There are some well-known concerns about new developments for renewable energy generation, including Wind Farm projects. To put it simply, there is a justifiable fear of green-wash about land use changes and local impacts of projects. As set out here, this is evidenced in UCL’s research on the Nationally Significant Infrastructure Projects or ‘NSIPs’ consenting processes in the UK. That study showed the importance of engaging with the complexity of evidence about the local impacts of Wind Farms, and the challenges of involving the public in decision-making for the development of new renewable energy generation stations and associated changes in land use.
The general ‘public good’ of a low-carbon development is sometime presented in such a way that objections are misrepresented, ignored or simply not given a hearing. This happens when objections to Wind Farms are assumed to arise from a NIMBY attitude (‘not in my backyard’). The widespread ‘national support’ for renewable energy infrastructure is often cited as proof that local citizens’ concerns are marginal, unimportant or selfish. In fact, the opposite is true when local people raise concerns in public forums; they want to protect about their communities and the places where they live. Equally importantly, local people can explain the detail of environments, infrastructures, and places in a unique and insightful way. Their knowledge can help decision-makers – both developers and planning authorities – to identify important issues that need to be addressed.
If the transition to renewable energy is to be socially just and protect the natural environment, development projects cannot simply be allowed to go ahead on the basis that they are part of a processes of transitioning to low or zero carbon energy production. The purpose of planning processes is to engage with knowledge, but understanding sustainable development that can support local and global environmental processes is inevitably complex. Those involved must go further than a generalized concern to reduce carbon emissions, and shed light on all of the impacts that will arise from new infrastructure. Detailed study of developing and operating new infrastructure projects is needed in order to evaluate the relative merits of proposed locations for Wind Farm projects and identify where mitigation measures can reduce negative impacts, on the local communities and natural environments where they are sited. Local people can help broaden out what is considered, and deepen understandings of the local impacts of Wind Farms.
Lessons from UCL’s research
It is important that the public is brought into decision-making and this goes beyond the issue of democratic rights to ‘a say’. Citizens can help decision-makers learn about the local impacts of developments, by explaining how communities and ecologies might be affected by proposed changes. UCL’s research into decisions on Nationally Significant Infrastructure Projects showed how this matters in relation to the impacts of onshore and off-shore Wind Farms. It also demonstrates that citizens can get involved before and during project planning stages. This note captures the key points about 1) the areas of knowledge of local impacts, and 2) the opportunities and barriers to local people engaging in decision-making at different stages.

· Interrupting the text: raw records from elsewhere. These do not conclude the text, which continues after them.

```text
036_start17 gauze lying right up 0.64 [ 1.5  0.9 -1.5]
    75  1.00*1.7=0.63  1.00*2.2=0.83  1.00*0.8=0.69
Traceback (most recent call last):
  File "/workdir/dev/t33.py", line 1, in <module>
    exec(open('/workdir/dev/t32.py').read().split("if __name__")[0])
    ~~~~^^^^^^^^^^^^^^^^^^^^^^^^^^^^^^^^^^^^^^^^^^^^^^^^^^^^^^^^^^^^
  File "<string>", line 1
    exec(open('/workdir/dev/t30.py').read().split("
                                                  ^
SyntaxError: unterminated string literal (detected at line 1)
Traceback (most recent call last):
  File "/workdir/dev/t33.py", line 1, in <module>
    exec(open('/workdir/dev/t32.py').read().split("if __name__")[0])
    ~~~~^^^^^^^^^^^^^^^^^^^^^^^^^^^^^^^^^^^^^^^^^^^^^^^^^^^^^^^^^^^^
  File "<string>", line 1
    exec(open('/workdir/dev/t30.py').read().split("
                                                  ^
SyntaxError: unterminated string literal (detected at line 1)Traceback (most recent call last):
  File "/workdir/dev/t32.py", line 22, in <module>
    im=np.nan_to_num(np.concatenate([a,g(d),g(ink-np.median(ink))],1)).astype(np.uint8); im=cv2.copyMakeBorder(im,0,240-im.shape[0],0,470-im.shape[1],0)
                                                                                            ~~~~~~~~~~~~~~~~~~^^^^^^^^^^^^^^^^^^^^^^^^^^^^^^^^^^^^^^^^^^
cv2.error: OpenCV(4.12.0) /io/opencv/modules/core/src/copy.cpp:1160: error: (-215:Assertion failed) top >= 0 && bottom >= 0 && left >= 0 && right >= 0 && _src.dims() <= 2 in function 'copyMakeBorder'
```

1. Knowledge of Local Impacts
Modeling, short-term surveys and quantified assessments one way of knowing environmental impacts, and often used to provide legal certainty for instance about impacts on bird populations (Lee, Natarajan, Lock, et al., 2018). Such forms of knowledge are inevitably narrow and limited to pre-determined areas of nature, as they (quite rightly) seek to establish the lawfulness of decisions. Therefore, predictions with the highest level of scientific certainty cannot possibly hope to capture the fullness of the impacts of any single project on nature in the local area.
Local people have other types of knowledge of local nature, accumulated from experiences of living and working in the area. This type of knowledge is ‘lay’ and non-professional, and it is often undocumented. Yet, local knowledge shows up the gaps in ‘expert’ data, and expresses the ‘grey’ areas of shifting tides, seasonal behaviours of local fauna, and other changing natural patterns.
as a fishing person and you know about the sea, I can close my eyes and I see all the mess underneath. And these cables are going on top of other cables, now the national grid going through. It’s just a total, total mess underneath (fisher woman)
Local people also have more formal expertise. Special interest environmental groups conduct their own surveys regularly. They are also aware of how their places is important to the thriving of particular species, and consequently to wider biodiversity.
We’ve probably got one of the richest offshore areas, not necessarily in breeding terms but in what sort of birds we get. If there’s storm in the channel, lots of stuff is thrown up this way. We are on a main migration route. For instance at the moment there’s stuff varying from little yellow warblers 5 inches long called Chiffchaffs coming in overnight. But you’ll be getting things like wading birds called Whimbrels with a big beak like a curlew, they’ll be coming in from the south from their wintering grounds. You’ll be getting straight-billed things called godwits coming through on their way north to Scotland… (local birder)
New Wind Farm projects generate economic activity. Yet in practice local economies might not benefit from the new developments in their area. This is exacerbated by insufficient knowledge of the diversity of local economic interests, and the lack of explicit strategy for how to hook into the local skill-base and existing local businesses.
…such infrastructure generates important economic benefits and is essential for national economic growth. But there is also often an assumption that these projects will produce local economic benefits (Rydin, Natarajan, Lee, et al., 2018a)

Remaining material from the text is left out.